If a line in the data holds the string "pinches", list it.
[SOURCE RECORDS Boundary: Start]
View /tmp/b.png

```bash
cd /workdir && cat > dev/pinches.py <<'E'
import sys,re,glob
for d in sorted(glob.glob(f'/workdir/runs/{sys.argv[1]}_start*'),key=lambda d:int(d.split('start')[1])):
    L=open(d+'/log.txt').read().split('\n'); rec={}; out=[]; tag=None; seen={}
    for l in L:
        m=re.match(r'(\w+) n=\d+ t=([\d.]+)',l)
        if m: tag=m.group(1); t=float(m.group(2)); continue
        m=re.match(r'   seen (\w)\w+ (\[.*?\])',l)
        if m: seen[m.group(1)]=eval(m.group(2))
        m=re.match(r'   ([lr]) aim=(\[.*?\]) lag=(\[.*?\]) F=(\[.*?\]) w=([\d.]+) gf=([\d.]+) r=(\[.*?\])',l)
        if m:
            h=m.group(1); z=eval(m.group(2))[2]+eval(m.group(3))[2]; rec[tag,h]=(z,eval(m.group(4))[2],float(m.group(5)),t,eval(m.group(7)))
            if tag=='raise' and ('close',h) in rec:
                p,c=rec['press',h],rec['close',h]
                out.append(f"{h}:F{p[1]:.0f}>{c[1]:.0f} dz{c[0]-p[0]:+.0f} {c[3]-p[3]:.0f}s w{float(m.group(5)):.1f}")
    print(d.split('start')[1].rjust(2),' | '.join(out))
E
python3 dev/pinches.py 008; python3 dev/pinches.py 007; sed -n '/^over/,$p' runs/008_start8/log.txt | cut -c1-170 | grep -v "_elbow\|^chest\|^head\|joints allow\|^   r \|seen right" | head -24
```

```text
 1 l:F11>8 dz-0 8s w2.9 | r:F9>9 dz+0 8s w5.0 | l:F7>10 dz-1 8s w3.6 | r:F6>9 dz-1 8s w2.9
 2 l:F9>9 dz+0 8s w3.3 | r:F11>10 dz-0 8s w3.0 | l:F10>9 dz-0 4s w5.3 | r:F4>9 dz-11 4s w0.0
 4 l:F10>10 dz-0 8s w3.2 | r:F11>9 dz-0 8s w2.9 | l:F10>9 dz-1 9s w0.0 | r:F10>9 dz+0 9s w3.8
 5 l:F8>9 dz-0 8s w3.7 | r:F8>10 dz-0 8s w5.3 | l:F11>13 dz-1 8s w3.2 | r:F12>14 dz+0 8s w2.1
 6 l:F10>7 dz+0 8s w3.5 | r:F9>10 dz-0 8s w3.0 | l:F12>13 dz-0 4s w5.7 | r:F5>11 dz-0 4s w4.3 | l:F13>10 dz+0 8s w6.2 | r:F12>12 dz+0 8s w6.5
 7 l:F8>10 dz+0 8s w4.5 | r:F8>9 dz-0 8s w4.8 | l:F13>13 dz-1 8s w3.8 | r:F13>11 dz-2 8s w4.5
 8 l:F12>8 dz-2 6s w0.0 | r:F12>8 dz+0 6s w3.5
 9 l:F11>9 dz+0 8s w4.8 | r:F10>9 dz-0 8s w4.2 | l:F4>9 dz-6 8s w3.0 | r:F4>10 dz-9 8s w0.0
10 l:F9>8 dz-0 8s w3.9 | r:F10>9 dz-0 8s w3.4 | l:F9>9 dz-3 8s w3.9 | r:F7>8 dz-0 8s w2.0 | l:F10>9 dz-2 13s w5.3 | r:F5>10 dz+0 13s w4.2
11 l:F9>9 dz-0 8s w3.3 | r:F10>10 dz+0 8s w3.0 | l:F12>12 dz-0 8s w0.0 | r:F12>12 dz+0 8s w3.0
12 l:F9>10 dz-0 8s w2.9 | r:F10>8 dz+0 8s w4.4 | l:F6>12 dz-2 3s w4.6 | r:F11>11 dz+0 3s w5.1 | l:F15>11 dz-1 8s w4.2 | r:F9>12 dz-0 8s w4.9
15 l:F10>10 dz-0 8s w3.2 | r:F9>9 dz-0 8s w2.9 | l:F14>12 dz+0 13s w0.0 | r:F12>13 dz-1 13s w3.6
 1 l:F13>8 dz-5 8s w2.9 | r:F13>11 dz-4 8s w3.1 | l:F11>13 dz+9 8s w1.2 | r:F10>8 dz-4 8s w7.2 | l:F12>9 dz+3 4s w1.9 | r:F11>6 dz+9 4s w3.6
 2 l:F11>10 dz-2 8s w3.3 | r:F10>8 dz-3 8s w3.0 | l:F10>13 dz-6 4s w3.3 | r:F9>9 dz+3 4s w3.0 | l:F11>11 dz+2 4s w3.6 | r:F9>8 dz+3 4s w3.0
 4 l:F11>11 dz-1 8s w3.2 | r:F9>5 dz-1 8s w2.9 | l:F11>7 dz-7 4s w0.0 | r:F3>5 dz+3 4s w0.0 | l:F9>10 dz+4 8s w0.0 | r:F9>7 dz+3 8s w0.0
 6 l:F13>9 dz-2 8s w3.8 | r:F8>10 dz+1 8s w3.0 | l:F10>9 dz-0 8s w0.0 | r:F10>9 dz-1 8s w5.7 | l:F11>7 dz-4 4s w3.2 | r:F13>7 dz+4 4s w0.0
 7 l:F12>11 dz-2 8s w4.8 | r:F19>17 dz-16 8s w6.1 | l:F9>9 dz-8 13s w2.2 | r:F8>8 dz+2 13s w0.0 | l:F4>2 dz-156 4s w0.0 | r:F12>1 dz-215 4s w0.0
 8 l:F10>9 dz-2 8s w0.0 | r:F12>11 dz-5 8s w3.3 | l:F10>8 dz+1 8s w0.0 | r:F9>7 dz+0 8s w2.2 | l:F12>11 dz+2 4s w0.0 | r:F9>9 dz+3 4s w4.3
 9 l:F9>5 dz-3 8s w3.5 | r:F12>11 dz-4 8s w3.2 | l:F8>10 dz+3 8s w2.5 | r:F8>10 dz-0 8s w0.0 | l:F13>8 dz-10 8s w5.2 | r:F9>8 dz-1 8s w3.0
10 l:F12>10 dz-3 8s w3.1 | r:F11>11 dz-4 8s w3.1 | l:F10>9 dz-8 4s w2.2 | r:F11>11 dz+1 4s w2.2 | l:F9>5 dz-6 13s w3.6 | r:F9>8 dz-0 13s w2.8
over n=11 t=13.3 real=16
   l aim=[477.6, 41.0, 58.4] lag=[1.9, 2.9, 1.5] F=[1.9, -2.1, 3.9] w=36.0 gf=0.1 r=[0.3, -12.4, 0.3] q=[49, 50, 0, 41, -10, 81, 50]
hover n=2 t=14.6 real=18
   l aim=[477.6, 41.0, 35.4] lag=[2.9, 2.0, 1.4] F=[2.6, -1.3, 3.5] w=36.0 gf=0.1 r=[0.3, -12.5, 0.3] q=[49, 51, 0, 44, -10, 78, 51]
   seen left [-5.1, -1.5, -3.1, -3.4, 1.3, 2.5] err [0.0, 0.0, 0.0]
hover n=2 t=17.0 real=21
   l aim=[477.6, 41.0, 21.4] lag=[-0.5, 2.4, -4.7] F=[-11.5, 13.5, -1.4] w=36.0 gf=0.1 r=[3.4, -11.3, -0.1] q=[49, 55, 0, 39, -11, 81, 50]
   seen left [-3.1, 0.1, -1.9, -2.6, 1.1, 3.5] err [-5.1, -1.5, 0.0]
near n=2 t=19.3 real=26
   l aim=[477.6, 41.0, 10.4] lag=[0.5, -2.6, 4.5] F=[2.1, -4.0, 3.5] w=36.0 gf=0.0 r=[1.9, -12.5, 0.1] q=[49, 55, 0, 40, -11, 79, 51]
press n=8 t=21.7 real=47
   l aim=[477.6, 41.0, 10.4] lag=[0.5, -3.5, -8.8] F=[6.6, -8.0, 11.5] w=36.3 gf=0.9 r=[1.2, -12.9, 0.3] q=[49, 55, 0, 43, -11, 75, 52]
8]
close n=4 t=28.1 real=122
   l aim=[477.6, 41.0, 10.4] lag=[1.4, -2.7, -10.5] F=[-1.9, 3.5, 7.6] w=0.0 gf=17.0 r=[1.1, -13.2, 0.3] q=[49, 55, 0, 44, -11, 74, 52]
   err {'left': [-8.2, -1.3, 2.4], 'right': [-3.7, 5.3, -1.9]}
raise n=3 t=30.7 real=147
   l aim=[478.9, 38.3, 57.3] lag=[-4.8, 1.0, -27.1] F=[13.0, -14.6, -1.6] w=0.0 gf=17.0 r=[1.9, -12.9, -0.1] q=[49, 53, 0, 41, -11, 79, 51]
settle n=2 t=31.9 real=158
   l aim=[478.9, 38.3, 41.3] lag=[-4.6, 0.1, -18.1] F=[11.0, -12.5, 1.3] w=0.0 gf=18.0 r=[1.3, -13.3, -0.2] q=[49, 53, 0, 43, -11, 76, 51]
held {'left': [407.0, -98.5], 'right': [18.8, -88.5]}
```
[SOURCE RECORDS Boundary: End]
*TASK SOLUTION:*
cd /workdir && cat > dev/pinches.py <<'E'
python3 dev/pinches.py 008; python3 dev/pinches.py 007; sed -n '/^over/,$p' runs/008_start8/log.txt | cut -c1-170 | grep -v "_elbow\|^chest\|^head\|joints allow\|^   r \|seen right" | head -24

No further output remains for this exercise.